Но мне сейчас нельзя смотреть на детей, нельзя целовать их. Иначе я сейчас, сию минуту умру. Я отворачиваюсь от Васи и кричу:

– Няня, возьмите ребенка! Я не могу его сейчас видеть…

Да, пожалуй, лучше не видеть и маму. Все равно – совершается неизбежное и его не умолишь отсрочками. Захлопывается дверь. Я и сейчас помню этот звук. Все. Больше я уже никогда не открывала эту дверь, за которой я жила с моими дорогими детьми.

На лестнице встретилась Майка. Она шла с катка. Эта всегда все понимала интуитивно. Она не спросила ни слова, не поинтересовалась, куда мы идем в такое неурочное время. Прижалась плотно к стене и широко раскрыла глаза. Они были огромные, голубые. И такое недетское понимание горя и ужаса было на этом двенадцатилетнем лице, что оно снилось мне потом годами.

Внизу у входа встретилась еще наша старая няня Фима. Она сбежала вниз, чтобы что-то сказать мне. Но посмотрела в мое лицо и ничего не сказала, только мелко перекрестила вслед.

– Пешком?

– Да, пройдемся напоследок.

– Не говори глупостей. Так не арестовывают. Просто им нужны сведения.

– У меня нет никаких сведений.

Долго идем молча. Погода прекрасная. Яркий февральский день. Снег выпал только утром. Он еще очень чист.
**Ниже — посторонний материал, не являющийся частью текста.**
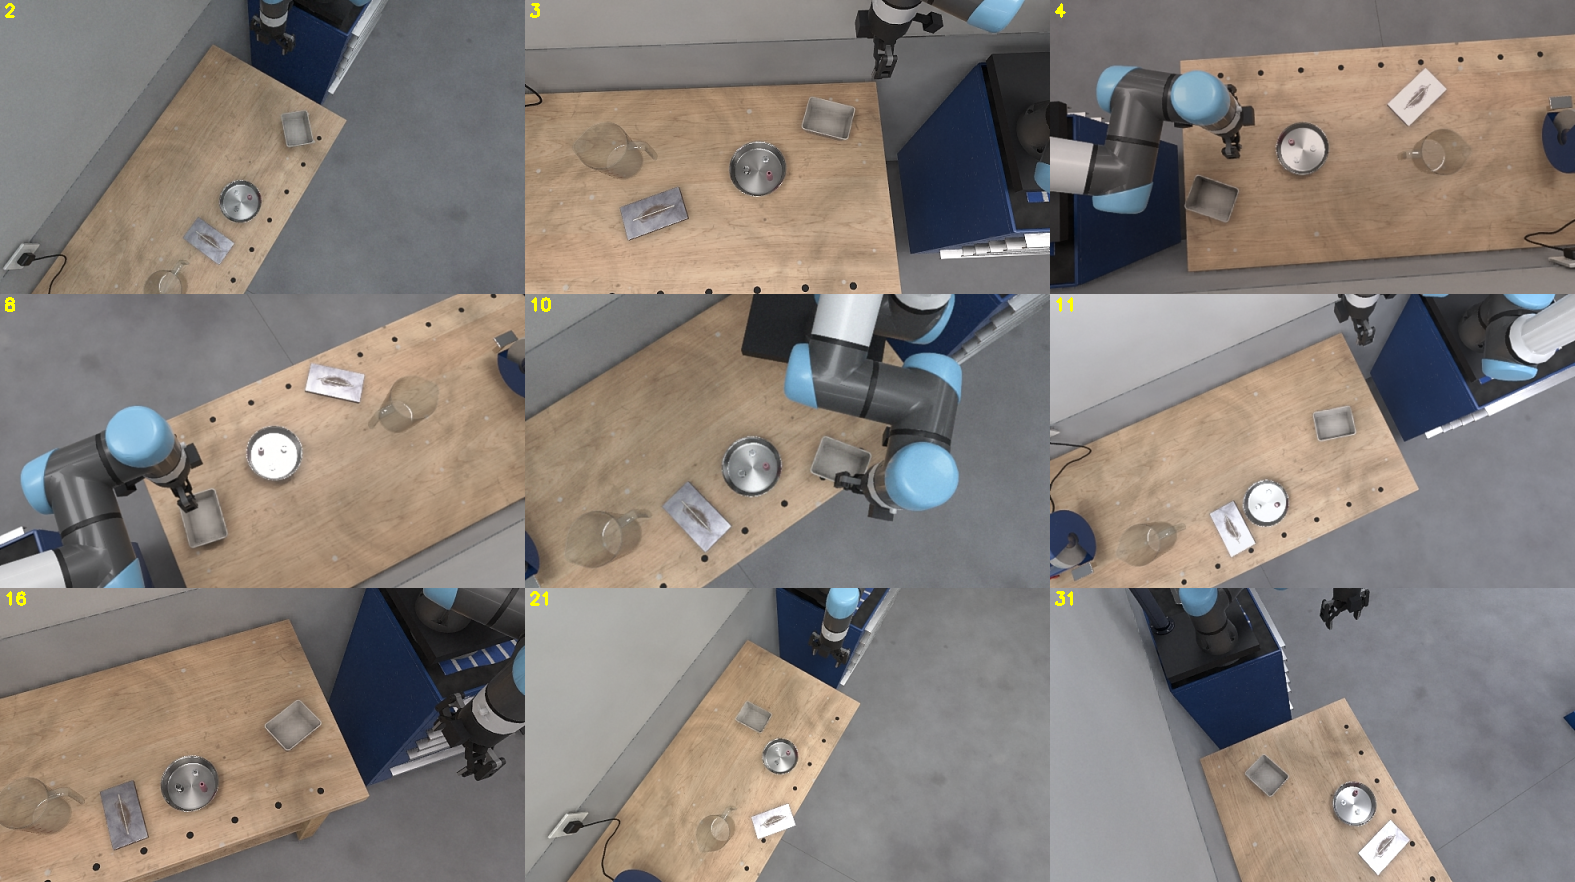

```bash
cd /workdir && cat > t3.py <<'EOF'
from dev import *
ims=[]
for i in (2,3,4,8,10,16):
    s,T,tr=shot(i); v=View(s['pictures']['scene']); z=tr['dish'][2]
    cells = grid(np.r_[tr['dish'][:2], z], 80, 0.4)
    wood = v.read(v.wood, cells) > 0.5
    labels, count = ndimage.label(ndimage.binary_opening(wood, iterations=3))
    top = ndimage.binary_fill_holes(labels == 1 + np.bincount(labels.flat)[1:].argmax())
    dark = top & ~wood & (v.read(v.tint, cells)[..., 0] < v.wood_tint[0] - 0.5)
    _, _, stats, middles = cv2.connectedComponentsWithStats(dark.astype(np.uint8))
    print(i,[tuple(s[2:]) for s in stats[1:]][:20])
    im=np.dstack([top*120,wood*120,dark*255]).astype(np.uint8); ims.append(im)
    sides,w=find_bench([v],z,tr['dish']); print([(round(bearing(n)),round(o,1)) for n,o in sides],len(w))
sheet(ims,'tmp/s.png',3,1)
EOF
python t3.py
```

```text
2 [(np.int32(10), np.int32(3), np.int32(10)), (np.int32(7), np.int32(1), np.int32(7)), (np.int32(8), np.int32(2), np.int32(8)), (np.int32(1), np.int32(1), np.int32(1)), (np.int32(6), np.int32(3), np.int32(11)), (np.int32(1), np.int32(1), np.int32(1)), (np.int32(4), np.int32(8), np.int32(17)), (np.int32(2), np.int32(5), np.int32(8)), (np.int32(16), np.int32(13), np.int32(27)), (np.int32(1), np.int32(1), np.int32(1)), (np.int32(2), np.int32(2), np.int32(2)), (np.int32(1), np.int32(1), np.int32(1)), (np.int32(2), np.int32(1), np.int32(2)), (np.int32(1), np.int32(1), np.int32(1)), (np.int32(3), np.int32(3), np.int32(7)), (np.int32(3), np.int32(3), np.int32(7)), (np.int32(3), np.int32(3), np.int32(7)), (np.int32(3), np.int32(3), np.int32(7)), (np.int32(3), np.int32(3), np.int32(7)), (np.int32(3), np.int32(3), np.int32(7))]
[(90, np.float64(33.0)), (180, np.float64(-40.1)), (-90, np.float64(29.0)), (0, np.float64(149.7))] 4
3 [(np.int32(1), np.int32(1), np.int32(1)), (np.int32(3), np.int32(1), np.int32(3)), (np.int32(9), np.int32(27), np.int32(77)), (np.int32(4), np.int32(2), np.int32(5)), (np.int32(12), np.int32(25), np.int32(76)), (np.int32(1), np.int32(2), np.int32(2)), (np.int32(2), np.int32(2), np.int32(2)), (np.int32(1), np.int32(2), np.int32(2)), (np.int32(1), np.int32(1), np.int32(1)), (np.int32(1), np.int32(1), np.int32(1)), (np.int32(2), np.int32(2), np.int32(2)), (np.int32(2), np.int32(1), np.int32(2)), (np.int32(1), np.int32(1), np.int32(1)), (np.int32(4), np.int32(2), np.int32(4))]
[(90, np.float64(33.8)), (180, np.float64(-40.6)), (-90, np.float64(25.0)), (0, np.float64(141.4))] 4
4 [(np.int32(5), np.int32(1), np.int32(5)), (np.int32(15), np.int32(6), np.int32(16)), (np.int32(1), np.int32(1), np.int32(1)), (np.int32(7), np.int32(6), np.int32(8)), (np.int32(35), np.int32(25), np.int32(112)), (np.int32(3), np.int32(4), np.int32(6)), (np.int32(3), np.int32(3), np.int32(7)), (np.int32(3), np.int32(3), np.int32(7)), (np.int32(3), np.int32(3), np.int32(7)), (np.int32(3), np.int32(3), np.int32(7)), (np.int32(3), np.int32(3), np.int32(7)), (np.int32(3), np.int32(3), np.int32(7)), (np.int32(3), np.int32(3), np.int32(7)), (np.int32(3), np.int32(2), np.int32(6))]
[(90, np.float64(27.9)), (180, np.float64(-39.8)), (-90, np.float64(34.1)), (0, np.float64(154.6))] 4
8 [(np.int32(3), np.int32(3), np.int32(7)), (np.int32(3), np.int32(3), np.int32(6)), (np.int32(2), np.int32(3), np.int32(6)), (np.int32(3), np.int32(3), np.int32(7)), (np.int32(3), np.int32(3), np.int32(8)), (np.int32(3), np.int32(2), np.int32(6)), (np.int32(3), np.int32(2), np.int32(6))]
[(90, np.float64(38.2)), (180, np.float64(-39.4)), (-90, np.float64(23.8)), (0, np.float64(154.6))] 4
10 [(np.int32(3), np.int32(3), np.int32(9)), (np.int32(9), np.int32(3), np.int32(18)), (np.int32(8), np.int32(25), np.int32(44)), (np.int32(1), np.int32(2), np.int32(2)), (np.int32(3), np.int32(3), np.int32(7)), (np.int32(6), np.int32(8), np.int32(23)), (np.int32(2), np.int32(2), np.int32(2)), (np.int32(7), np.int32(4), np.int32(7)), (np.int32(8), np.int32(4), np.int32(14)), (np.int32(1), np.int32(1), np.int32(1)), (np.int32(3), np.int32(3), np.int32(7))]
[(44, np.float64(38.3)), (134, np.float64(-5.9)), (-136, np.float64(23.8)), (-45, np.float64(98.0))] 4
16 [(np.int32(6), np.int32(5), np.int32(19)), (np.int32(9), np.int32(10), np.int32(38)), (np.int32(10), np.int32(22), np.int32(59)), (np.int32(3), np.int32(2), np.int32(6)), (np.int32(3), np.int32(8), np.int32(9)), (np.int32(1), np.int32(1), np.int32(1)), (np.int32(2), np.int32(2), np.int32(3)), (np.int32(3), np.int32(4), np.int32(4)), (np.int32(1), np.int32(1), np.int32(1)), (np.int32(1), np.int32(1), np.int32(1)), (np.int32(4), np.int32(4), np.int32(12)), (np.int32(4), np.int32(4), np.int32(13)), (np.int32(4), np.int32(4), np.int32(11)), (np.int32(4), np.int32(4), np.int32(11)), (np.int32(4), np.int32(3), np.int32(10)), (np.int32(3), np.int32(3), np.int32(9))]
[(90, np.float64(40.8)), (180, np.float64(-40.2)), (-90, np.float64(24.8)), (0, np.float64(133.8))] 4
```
– Последний раз идем вместе, Паша. Я уже государственная преступница.

– Не говори таких глупостей, Женюша. Я уже говорил тебе. Если арестовывать таких, как ты, то надо арестовывать всю партию.

– Иногда у меня и мелькает такая безумная мысль. Уж не всю ли и собираются арестовывать?

Я уже жду привычной реакции мужа. Он должен сейчас прикрикнуть на меня за такие кощунственные слова. Но вдруг… Вдруг он разражается «еретической» речью. Выражает уверенность в честности многих арестованных «врагов народа», произносит гневные слова по адресу… По очень высоким адресам. И я рада, что мы опять мыслим одинаково. Я воображала тогда, что поняла уже почти все. А на деле меня ждало еще много горестных открытий. Но вот и знаменитый дом – Черное озеро.

– Ну, Женюша, мы ждем тебя к обеду…

Какое жалкое лицо у него сразу, как дрожат губы! Вспоминается его старый уверенный хозяйский тон старого коммуниста, партийного работника.

– Прощай, Паша. Мы жили с тобой хорошо…

Я даже не говорю «береги детей». Я знаю, что он не сможет их сберечь.

Он снова успокаивает меня какими-то общими словами, которых я уже не различаю. Я устремляюсь к бюро пропусков, но вдруг слышу срывающийся голос.

– Женюша!

Оглядываюсь.

– До свидания, Женюшенька!

И взгляд… Пронзительный взгляд затравленного зверя, измученного человека. Тот самый взгляд, который потом так часто встречался мне ТАМ.